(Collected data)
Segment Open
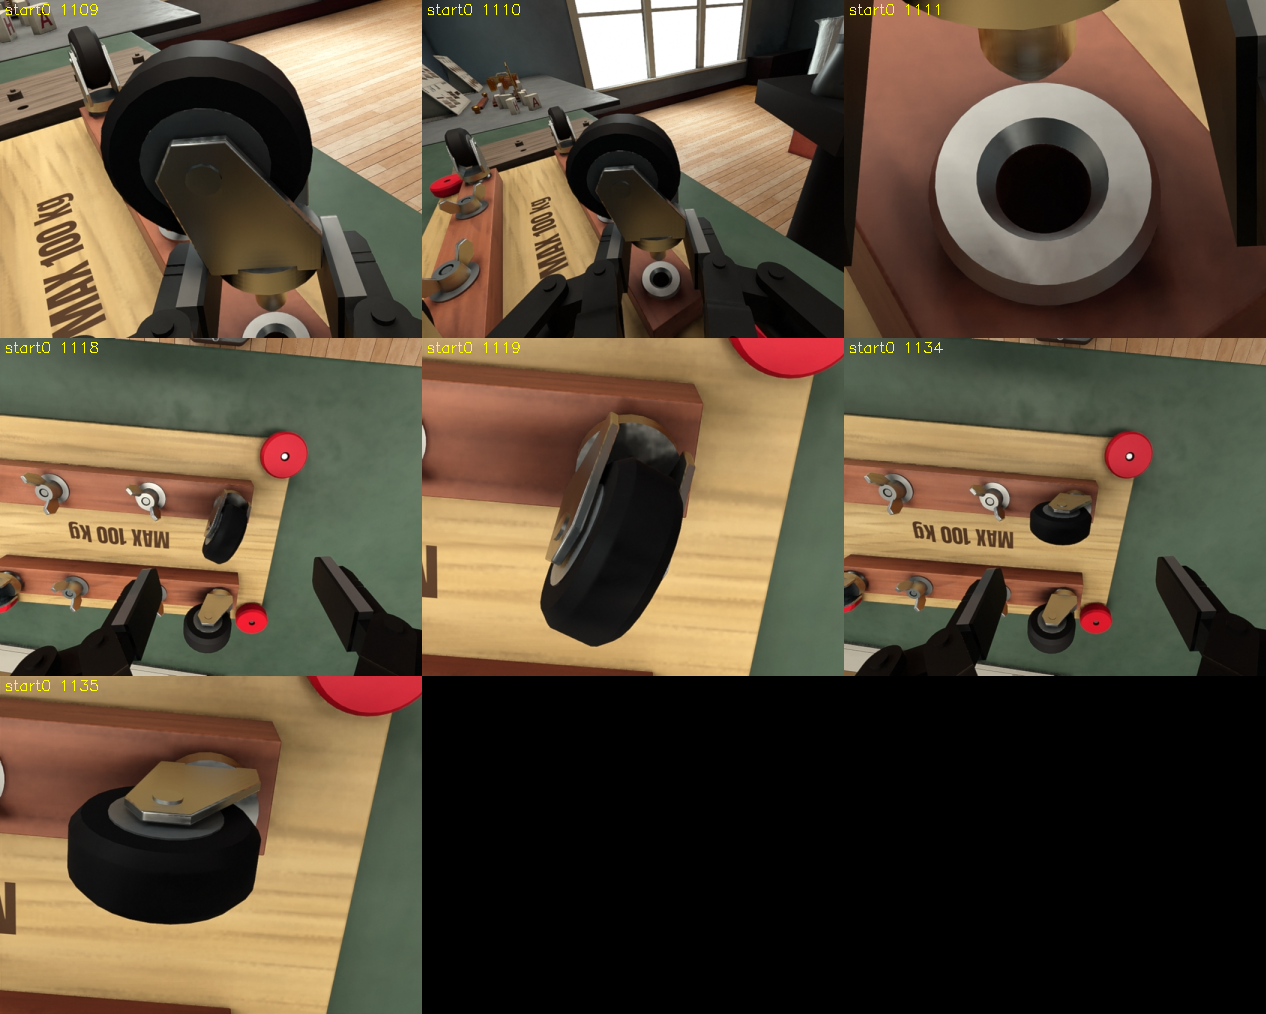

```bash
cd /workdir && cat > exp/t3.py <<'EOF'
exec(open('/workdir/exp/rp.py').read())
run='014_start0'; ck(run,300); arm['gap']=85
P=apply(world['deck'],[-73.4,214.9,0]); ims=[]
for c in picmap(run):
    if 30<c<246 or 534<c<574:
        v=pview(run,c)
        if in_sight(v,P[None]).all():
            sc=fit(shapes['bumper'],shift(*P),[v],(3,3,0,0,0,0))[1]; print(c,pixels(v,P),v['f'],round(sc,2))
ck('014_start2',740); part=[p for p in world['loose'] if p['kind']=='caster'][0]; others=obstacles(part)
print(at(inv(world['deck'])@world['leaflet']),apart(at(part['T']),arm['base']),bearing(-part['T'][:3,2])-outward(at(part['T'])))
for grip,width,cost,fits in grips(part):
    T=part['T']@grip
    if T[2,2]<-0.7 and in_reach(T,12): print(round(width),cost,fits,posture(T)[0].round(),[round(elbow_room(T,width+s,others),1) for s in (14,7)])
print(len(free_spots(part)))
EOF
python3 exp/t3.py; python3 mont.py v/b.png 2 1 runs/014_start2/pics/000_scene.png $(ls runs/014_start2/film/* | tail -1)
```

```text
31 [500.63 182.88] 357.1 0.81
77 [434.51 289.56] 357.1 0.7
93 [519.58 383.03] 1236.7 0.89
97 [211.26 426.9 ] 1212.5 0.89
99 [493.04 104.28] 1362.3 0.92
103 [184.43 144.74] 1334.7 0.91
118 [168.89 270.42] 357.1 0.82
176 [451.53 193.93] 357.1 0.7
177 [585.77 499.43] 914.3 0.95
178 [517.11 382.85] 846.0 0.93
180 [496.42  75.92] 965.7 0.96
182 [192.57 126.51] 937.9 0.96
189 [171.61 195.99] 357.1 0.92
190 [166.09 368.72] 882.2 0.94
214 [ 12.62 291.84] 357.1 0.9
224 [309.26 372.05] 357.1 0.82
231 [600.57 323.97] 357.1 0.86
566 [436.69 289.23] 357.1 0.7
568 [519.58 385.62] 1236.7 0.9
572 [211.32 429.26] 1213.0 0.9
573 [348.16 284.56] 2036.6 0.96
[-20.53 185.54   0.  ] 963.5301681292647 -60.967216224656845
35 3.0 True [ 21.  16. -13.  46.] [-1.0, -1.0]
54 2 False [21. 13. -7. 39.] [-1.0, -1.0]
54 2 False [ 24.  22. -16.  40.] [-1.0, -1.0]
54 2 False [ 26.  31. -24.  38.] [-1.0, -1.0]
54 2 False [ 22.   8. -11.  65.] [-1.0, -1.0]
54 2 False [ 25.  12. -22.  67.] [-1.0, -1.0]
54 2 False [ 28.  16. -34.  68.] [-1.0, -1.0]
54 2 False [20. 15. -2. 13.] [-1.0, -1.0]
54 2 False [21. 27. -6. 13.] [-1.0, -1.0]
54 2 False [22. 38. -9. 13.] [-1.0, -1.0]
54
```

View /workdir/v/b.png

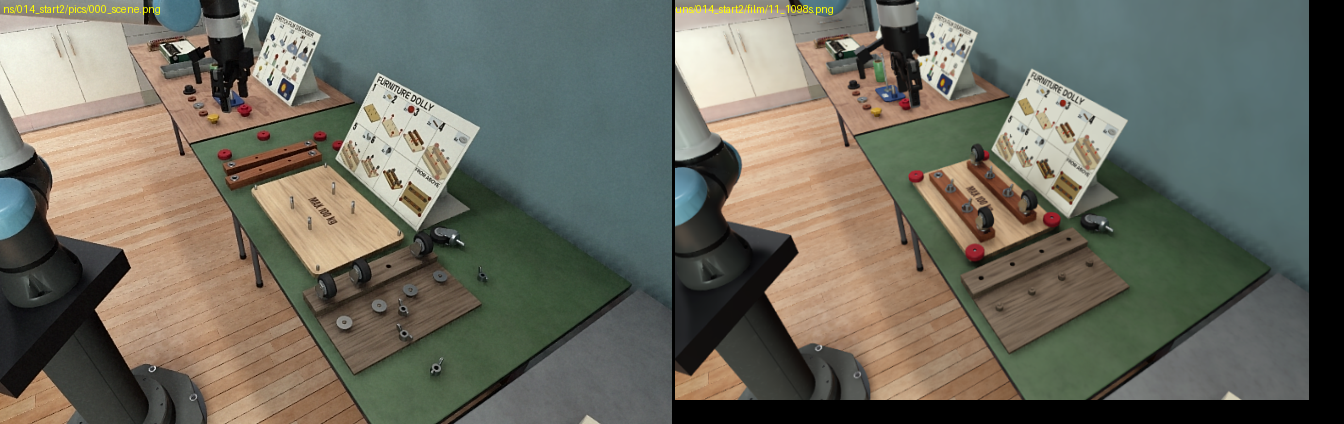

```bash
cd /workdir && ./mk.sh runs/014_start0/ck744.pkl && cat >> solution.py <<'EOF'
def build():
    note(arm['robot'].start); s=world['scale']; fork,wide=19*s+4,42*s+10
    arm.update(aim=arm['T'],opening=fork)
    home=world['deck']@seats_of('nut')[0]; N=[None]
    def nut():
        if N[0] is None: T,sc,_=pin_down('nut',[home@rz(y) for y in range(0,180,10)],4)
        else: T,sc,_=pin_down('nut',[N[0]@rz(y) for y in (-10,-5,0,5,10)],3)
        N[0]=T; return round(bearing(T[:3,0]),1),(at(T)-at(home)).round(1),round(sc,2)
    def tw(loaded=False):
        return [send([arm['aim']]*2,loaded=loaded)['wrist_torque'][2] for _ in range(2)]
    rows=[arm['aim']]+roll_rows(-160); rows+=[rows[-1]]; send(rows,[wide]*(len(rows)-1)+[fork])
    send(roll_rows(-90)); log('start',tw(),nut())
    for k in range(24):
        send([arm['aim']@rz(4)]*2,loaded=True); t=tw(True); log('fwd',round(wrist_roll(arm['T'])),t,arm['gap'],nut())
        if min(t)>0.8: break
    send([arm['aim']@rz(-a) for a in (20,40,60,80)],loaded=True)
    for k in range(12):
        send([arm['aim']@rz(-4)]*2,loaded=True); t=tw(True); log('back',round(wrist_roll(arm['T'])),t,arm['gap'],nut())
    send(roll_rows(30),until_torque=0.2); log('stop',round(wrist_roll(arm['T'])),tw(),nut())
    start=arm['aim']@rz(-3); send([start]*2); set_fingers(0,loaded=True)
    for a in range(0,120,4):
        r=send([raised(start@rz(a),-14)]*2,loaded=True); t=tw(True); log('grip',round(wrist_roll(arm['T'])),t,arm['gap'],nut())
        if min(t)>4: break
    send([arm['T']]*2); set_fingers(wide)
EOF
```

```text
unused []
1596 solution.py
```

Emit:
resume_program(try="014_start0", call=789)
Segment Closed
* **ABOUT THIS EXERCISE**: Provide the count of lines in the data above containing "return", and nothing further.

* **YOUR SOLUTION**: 2